The court was told that Cripps told Ingham: "You have damaged my car", to which he replied, "Good, I'm glad". Ingham said, "I did not cause the damage complained of and to resolve the issue I accepted advice that I should agree to be bound over. I have paid £792 to cover the cost of the alleged damage to the car." Cripps's husband said after the case "We are weary of the constant bombardment that we have suffered. We are no match for Sir Bernard Ingham. Let's hope that he will now allow us to get on with our lives peacefully".

===Hillsborough===
In a letter addressed to a parent of a victim of the 1989 Hillsborough disaster, Ingham reiterated his belief that the disaster was caused by "tanked up yobs", a view later entirely refuted by the Hillsborough inquest. In a 1996 letter written to a Liverpool FC supporter, Ingham remarked that people should "shut up about Hillsborough".

In June 1996, on Question Time, Ingham spoke in favour of compensating the police present at the time of the disaster, saying: "If thousands of ticketless fans had not turned up and pushed their way into the ground then the whole scenario would not have occurred." "You can't get away from what you were told," Ingham said. "We talked to a lot of people; I am not sure if it was the chief constable. That was the impression I gathered: there were a lot of tanked-up people outside." Speaking to The Guardian, he confirmed that this was what he was told when he and Margaret Thatcher were shown around, although he could not recall if South Yorkshire police's chief constable, Peter Wright, had said it personally.

Hebden Bridge residents launched a campaign against Ingham to remove him as a local newspaper columnist over his continued refusal to apologise for his words in the aftermath of the Hillsborough disaster. He continued to write articles until February 2013. On 26 April 2016, a jury gave the verdict that the 96 killed at Hillsborough were unlawfully killed and that the Liverpool fans' behaviour did not contribute to the dangerous situation at the turnstiles.

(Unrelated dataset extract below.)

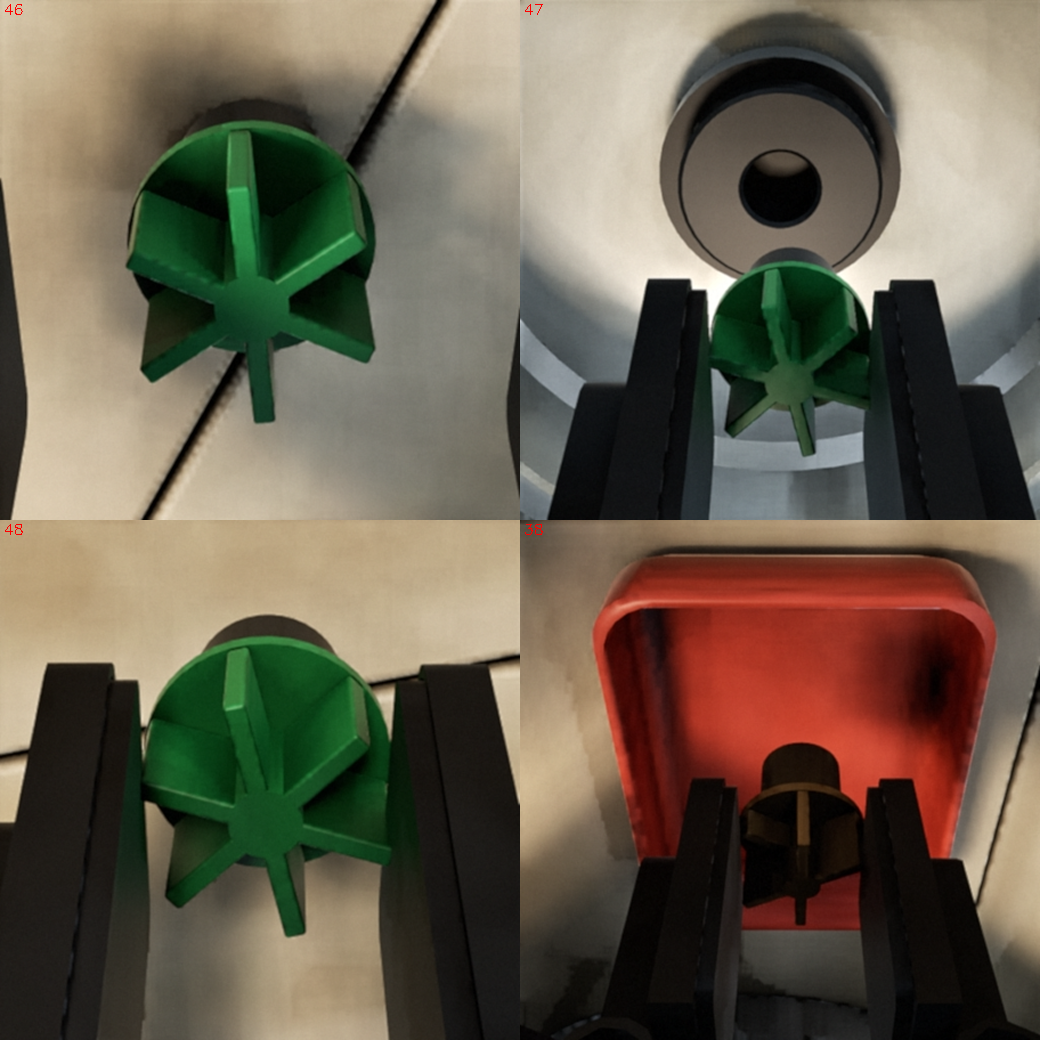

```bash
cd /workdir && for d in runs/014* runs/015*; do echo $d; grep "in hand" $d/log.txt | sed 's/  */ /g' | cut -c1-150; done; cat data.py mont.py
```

Ingham declined to apologise or respond to the previous comments he made, which led to petitions being created on change.org and petitions.parliament.uk, the official website for government petitions.

===Comments on Scottish nationalists===
Ingham suggested Scottish nationalists were being "as greedy as sin", stating that "the only thing that fuelled nationalism was the smell of oil and money in oil", suggesting that any nationalist sentiments were merely a disguised form of greed.

==Thatcher's papers==
In March 2011, it was reported by The Independent that Policy chief Sir Keith Joseph stated in public the view that Margaret Thatcher's first year in Downing Street had been "wasted". Joseph's press secretary reported this to Ingham. In his reply, contained in a letter dated 1 December 1980, he said Thatcher was "quite relaxed about it", adding: "I believe she agrees with Sir Keith but for the sake of the government and confidence in it does not say so."

==Personal life ==
Ingham was knighted in Thatcher's 1990 resignation honours list.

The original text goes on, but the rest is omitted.